Le suspense plane sur les élections cantonales genevoises. A 14h30, le chancelier Robert Hensler a donné les premières projections sur la base des procès verbaux d’une quinzaine de locaux de vote. Pour l’heure, l’Entente bourgeoise garde trois des sept sièges, idem pour les socialistes et les Verts, mais le septième fauteuil est très incertain. «Cela se joue entre les deux blocs droite-gauche et le Mouvement citoyens genevois», annonce Robert Hensler, chancelier de la République.

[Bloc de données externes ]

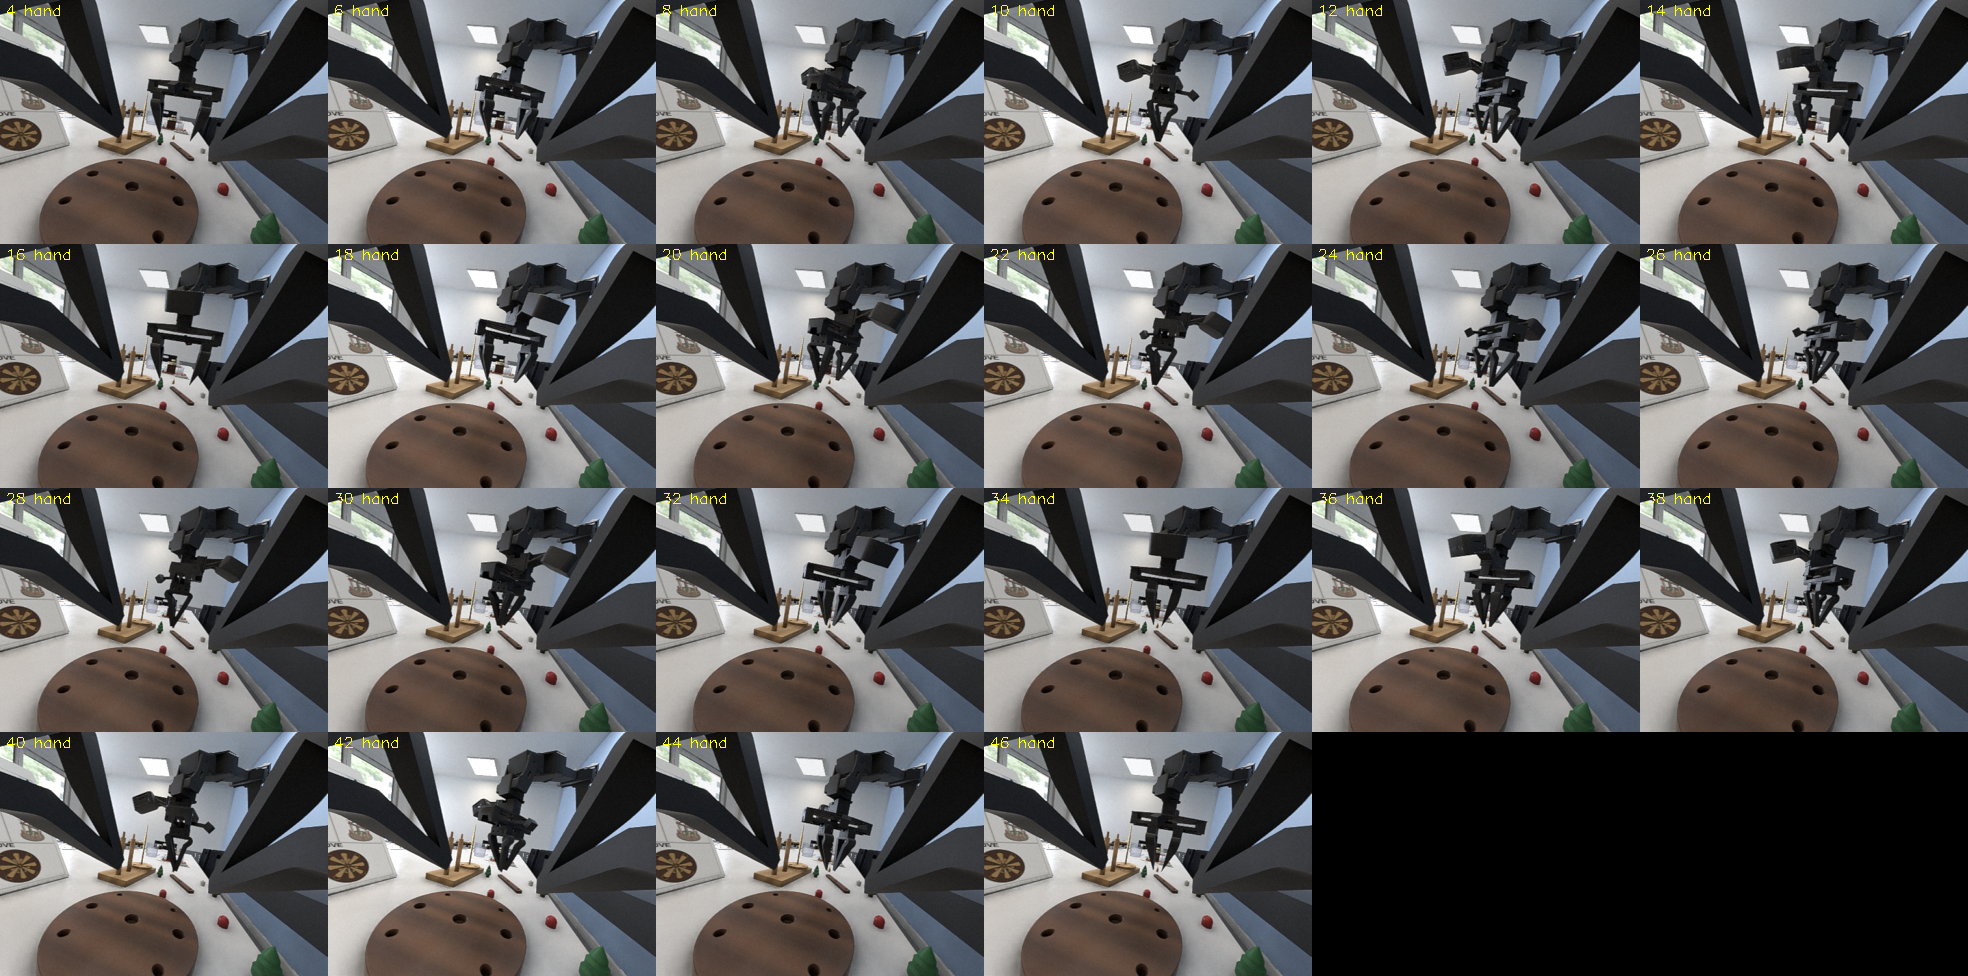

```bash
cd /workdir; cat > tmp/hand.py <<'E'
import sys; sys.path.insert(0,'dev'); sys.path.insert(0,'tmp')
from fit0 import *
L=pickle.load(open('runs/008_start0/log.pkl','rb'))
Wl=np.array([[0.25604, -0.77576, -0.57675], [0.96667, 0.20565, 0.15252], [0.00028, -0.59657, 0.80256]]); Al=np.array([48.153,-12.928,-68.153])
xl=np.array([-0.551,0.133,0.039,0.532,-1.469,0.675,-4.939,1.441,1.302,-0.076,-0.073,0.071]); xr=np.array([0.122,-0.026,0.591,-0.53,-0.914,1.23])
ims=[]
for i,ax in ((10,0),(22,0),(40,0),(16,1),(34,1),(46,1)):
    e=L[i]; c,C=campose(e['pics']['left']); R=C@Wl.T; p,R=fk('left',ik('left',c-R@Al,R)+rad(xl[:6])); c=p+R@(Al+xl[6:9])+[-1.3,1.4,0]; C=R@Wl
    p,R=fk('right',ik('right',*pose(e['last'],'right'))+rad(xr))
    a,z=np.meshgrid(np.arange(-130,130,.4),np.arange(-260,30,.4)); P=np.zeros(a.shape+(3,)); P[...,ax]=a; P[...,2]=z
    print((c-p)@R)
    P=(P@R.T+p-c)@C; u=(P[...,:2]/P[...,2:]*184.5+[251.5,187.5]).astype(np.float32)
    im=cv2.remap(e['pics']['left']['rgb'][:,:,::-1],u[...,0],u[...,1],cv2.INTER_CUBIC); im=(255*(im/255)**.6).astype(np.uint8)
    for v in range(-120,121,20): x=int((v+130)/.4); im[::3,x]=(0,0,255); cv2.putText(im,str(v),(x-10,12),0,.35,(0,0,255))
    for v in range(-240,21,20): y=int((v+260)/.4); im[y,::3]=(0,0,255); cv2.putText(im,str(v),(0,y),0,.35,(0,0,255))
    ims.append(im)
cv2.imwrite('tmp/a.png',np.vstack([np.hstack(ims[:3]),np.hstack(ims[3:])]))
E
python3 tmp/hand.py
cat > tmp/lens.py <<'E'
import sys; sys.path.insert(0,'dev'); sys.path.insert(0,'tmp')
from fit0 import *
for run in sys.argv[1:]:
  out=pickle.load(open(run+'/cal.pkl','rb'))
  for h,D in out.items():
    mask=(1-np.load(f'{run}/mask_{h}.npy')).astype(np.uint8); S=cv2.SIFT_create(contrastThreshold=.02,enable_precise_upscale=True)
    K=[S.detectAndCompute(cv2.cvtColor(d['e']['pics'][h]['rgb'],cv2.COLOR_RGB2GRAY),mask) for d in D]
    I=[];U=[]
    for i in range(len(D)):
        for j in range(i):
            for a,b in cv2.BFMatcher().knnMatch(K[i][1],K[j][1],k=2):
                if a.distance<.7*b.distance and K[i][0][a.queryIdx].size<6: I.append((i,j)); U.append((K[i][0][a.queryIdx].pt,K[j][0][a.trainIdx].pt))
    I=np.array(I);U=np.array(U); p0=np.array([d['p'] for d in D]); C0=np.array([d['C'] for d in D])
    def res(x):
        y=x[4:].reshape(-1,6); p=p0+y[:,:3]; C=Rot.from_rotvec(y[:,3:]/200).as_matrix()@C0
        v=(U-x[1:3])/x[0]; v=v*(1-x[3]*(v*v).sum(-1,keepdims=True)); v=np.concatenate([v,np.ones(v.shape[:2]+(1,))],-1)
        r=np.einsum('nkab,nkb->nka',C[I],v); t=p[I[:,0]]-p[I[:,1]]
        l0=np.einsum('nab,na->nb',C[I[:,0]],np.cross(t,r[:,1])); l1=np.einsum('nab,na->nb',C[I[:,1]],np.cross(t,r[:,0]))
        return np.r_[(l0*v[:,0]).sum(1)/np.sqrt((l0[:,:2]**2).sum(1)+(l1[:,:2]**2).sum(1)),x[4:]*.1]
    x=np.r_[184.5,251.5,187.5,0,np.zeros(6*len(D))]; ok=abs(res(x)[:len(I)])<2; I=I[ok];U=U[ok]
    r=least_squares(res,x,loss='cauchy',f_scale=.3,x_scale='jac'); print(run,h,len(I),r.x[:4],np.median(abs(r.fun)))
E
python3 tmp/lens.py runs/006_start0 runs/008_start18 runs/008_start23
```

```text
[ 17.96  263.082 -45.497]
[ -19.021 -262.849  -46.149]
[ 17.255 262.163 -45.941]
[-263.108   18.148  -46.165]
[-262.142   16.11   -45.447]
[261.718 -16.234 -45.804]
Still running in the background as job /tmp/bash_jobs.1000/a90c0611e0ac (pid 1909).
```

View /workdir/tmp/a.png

Un premier classement se dégage à 15h05: en tête, le Vert David Hiler, suivi du radical François Longchamp, du PDC Pierre. François Unger, de la libérale Isabel Rochat. Viennent ensuite son colistier Mark Müller, et le socialiste Charles Beer. La lutte entre les deux femmes de gauche, la socialiste Véronique Pürro et la verte Michèle Künzler s’annonce et le longue: elles se talonnent. Quant au MCG, il n’est pas encore hors course. Si ce classement se confirme, cela signifiera que les Genevois ont souhaité confirmer la droitisation du parlement désigné le 11 octobre. La gauche perdrait la majorité qu’elle avait acquise il y a quatre ans pour la première fois depuis 1933.

Tout peut encore changer, mais on sait en tout cas que l’UDC est écartée. Selon le chancelier, un deuxième tour dans cette élection majoritaire où il faut atteindre un quorum de 33% pour passer la rampe, paraît «hautement improbable.» A l’heure où ne connaît que des résultats très provisoires, l’enjeu majeur de cette élection reste l’entrée ou non du MCG, parti anti-frontalier, au sein du gouvernement. Avec ses deux candidats, Eric Stauffer et Mauro Poggia, la formation populiste espère bien rafler le Département de la Police, laissé vacant par le socialiste Laurent Moutinot. Autre dicastère en jeu: celui du Territoire, que quitte le Vert Robert Cramer.